Hubert ROBERT (Paris, 1733-1808),
Danse et concert dans un parc, sans date.
Huile sur toile, Amiens, Musée de Picardie

 

Unter Lukawitz, le 16 juillet 1758.

Très noble et très respecté Maestro,
Quelle ne fut pas ma surprise lorsque l'on m'a remis, il y a quelques jours, une lettre de vous qui, ne m'ayant pas trouvé à Vienne, a repris sa route pour me rejoindre finalement dans cette campagne où mon maître aime à passer la belle saison. Je suis heureux des bonnes nouvelles que vous me donnez de votre santé - l'hiver a dû, en effet, vous sembler bien moins rude à Naples qu'à Vienne ! - et très honoré que vous ayez eu la bonté de m'entretenir quelque peu de vos projets. J'espère que les inquiétudes que vous nourrissez quant à aux incessants changements du goût se seront dissipées lorsque vous me lirez, et que vos chers Napolitains seront revenus à la raison ; ils seraient bien sots de ne pas fêter avec tous les égards possibles un homme qui, comme vous, a su ravir aux Muses tant de leurs secrets.

Puisque vous faites à votre élève l'honneur de vous enquérir de sa situation, vous devez savoir que j'ai quitté, au début de ce printemps, le service de Monsieur le baron Fürnberg, lequel a eu l'insigne bonté de me recommander à Monsieur le comte Morzin, lequel est grand amateur de musique, particulièrement celle de votre beau pays, dont sa bibliothèque possède de nombreux fleurons. J'ai pu notamment y consulter de très intéressants concertos sur le thème des saisons d'un certain Vivaldi ; je ne sais rien de cet homme, mais sa musique, bien que démodée, est écrite avec beaucoup de feu et d'esprit.
Le comte entretient un ensemble de taille certes modeste mais composé d'excellents musiciens. En ma qualité de directeur de sa musique, il me demande très souvent des sinfonie, non en prélude à l'opéra, mais qu'il soit possible de jouer pour elles-mêmes. Il ne saurait, en effet, être question pour lui de montrer un zèle inférieur à celui que l'on déploie dans la capitale, parfois jusqu'à la fureur, pour donner de telles œuvres. Je vous avoue m'y retrouver assez bien, la liberté que l'on m'octroie ne s'arrêtant, comme pour nous tous, qu'à l'obligation de plaire. Pour le reste, il m'est loisible d'expérimenter de nouvelles choses, favorisant ici tel instrument, là tel autre, glissant même parfois, cachée sous le masque de l'art, quelque mélodie entendue au village. Vous jugerez sans doute les âpres ritournelles d'humbles ménétriers impropres à réjouir les oreilles raffinées qui musent ici dans de superbes salons, mais je vous assure que, pour peu qu'on y emploie un peu de science, ces airs apportent ce qu'il faut de piquant et de surprise aux grâces que nos princes nous demandent habituellement de développer dans les musiques qu'ils nous commandent. Je prends la liberté, tout en implorant votre indulgence pour la faiblesse de mes talents, de soumettre à l'acuité de votre jugement le Finale d'une sinfonia où j'ai eu recours à ce procédé. J'espère que le résultat ne semblera pas trop tudesque à vos oreilles italiennes.
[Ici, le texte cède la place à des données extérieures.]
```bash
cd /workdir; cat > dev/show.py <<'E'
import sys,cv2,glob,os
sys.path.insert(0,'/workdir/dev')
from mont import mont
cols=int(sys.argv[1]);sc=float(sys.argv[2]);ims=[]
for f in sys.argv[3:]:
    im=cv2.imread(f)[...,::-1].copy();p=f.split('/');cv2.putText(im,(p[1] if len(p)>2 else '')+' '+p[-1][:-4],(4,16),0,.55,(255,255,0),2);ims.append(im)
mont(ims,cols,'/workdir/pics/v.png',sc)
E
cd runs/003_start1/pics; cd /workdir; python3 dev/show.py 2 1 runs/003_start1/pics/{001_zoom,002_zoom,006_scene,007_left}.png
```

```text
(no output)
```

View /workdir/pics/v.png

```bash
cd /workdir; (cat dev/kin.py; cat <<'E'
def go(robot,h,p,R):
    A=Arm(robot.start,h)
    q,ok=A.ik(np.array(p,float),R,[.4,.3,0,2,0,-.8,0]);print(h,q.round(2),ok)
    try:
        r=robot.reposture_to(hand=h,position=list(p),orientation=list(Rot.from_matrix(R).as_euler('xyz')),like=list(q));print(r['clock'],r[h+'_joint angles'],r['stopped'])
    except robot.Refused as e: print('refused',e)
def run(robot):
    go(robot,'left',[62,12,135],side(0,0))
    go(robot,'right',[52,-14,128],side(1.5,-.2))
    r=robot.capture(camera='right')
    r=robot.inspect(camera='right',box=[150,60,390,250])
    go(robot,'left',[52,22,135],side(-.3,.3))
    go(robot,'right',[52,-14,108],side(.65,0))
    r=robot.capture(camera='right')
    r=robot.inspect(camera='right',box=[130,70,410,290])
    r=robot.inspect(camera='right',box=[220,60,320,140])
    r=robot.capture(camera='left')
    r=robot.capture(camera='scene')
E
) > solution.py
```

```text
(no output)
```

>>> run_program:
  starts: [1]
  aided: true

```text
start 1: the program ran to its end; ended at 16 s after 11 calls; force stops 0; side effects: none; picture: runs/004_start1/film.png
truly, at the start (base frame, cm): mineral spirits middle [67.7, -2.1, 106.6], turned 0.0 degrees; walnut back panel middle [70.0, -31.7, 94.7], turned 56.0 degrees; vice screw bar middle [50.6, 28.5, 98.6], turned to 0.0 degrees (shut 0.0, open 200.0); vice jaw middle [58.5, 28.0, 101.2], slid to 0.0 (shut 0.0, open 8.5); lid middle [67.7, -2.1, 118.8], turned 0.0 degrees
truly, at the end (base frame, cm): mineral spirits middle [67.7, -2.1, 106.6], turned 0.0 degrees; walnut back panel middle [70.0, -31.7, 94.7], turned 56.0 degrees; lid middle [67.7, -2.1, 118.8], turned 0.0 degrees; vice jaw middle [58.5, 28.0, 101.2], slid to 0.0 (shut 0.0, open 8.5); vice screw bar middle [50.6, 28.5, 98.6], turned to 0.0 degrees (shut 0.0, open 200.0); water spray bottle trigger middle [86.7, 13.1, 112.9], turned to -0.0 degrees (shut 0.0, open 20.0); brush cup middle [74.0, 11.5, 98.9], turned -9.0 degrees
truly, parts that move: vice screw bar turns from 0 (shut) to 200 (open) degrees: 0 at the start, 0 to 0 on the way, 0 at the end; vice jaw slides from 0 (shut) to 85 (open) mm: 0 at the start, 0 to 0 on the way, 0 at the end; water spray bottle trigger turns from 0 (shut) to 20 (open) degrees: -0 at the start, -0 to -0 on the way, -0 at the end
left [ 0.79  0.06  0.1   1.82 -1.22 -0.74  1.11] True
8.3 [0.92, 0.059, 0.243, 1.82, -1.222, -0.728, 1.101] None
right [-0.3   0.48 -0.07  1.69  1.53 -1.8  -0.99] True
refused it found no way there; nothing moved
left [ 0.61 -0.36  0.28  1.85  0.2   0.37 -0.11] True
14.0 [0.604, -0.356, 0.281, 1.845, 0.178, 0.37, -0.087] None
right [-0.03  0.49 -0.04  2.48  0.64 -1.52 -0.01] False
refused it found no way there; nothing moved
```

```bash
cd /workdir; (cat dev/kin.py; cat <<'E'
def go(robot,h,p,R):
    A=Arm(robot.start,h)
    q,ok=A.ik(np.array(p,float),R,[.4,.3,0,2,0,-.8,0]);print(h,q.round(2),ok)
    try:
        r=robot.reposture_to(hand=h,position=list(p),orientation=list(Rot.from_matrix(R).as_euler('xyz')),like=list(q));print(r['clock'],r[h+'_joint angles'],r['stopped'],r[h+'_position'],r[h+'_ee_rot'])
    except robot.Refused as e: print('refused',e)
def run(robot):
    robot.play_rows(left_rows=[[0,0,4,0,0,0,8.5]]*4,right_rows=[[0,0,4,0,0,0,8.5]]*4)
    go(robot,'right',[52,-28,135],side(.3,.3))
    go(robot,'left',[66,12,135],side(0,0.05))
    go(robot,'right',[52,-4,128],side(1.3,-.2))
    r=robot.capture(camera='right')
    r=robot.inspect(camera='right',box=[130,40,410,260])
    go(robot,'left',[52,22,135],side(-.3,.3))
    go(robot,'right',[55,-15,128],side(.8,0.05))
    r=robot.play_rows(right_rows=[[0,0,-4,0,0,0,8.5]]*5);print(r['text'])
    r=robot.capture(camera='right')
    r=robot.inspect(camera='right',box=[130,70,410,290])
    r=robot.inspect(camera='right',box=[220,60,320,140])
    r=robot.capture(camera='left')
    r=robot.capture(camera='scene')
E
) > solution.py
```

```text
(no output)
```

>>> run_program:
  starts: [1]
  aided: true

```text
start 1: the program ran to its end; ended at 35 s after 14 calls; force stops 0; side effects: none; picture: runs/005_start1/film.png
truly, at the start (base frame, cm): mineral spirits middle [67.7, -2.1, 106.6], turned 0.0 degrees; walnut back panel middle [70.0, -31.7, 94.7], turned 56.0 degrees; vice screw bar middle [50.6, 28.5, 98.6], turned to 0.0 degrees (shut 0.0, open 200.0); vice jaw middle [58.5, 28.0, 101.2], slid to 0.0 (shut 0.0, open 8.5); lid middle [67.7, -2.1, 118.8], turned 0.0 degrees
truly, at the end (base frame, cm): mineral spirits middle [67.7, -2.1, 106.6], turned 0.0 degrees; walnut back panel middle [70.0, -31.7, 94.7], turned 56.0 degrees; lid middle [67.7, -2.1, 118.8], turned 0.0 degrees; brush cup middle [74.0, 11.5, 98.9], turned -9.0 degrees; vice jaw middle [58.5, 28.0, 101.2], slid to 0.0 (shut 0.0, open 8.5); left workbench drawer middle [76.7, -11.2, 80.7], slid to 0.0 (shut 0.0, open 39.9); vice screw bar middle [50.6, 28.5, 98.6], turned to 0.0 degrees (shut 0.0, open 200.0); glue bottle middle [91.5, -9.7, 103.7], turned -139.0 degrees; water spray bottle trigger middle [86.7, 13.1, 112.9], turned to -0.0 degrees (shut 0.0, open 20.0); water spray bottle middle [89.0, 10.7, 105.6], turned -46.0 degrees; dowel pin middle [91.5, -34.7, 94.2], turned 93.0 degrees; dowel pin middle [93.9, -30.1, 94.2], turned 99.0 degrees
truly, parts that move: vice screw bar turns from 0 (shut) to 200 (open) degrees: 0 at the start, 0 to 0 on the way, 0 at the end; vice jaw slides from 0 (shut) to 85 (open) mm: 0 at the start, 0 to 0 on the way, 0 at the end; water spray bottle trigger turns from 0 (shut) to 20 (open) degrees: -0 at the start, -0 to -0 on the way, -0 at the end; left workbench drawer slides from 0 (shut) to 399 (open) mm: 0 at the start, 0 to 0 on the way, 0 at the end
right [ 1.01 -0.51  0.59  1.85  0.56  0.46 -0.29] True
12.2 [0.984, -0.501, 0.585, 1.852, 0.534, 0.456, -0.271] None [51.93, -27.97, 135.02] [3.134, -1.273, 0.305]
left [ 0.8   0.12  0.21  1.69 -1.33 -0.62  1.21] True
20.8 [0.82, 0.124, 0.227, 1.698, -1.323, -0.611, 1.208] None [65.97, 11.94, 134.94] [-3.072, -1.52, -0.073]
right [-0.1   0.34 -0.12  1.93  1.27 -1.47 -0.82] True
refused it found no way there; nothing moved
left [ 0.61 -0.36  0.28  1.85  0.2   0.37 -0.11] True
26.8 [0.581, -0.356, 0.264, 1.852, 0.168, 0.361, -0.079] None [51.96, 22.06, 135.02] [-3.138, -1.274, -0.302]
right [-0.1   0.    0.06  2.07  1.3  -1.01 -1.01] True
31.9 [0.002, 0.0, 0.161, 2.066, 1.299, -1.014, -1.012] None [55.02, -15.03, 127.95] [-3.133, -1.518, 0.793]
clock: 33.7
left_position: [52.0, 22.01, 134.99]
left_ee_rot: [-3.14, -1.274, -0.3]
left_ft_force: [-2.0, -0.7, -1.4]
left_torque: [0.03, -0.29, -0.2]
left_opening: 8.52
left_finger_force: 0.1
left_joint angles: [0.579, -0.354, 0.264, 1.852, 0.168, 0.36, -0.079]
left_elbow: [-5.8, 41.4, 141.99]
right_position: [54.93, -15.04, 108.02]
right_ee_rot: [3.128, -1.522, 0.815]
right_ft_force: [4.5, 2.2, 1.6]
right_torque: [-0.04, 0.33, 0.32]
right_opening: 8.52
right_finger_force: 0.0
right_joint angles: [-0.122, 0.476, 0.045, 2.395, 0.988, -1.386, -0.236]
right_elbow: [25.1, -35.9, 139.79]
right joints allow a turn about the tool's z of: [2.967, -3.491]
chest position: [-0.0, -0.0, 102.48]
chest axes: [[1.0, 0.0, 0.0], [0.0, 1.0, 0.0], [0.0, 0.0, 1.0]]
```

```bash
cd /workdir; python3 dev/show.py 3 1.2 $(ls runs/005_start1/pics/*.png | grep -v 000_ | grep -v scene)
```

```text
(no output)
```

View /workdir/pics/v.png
Mais l'heure s'avance, très estimé Maestro Porpora, et je ne vais guère tarder à souffler la bougie qui m'éclaire, car je vous écris en goûtant la fraîcheur de la nuit, quand la journée qui vient de s'écouler avait dû tirer sa chaleur du cœur même de votre Vésuve. Puissent ces quelques lignes vous apporter une nouvelle fois le médiocre mais sincère témoignage de la reconnaissance de ce lui qui est à jamais votre très dévoué serviteur,

Giuseppe Haydn.

On ignore à quelle date Haydn quitta le service du baron Fürnberg (voir le billet Divertissements à quatre) pour entrer à celui d'un comte Morzin, dont il est d'ailleurs impossible de déterminer s'il s'agit du père, Ferdinand Maximilian Franz (1693-1763) ou du fils aîné, Carl Joseph Franz (1717-1783). Les premiers biographes du compositeur situent sa prise de fonctions en qualité de directeur de la musique de cette riche famille, qui passait ses hivers à Vienne et la belle saison en Bohême, à Lukavec (Unter Lukawitz, photo ci-dessus) près de Plzen (Pilsen), en 1759 (Griesinger, Dies) ou en 1758 (Carpani), la critique moderne allant jusqu'à conjecturer la date de 1757. Il est, en revanche, établi que Haydn exerçait toujours ses fonctions, au moins nominalement, le 26 novembre 1760, lorsqu'il épousa, à Vienne, Maria Anna Keller (1729-1800), sœur aînée de sa bien-aimée Thérèse (voir le billet Je vous aimais), puisqu'il en est fait mention dans son acte de mariage. Il faut noter que le comte Morzin exigeait de ses musiciens qu'ils restassent célibataires, mais qu'à cette date, contraint de réduire son train de vie, il avait sans doute décidé de se séparer de ses musiciens et que rien ne s'opposait donc aux projets matrimoniaux du compositeur.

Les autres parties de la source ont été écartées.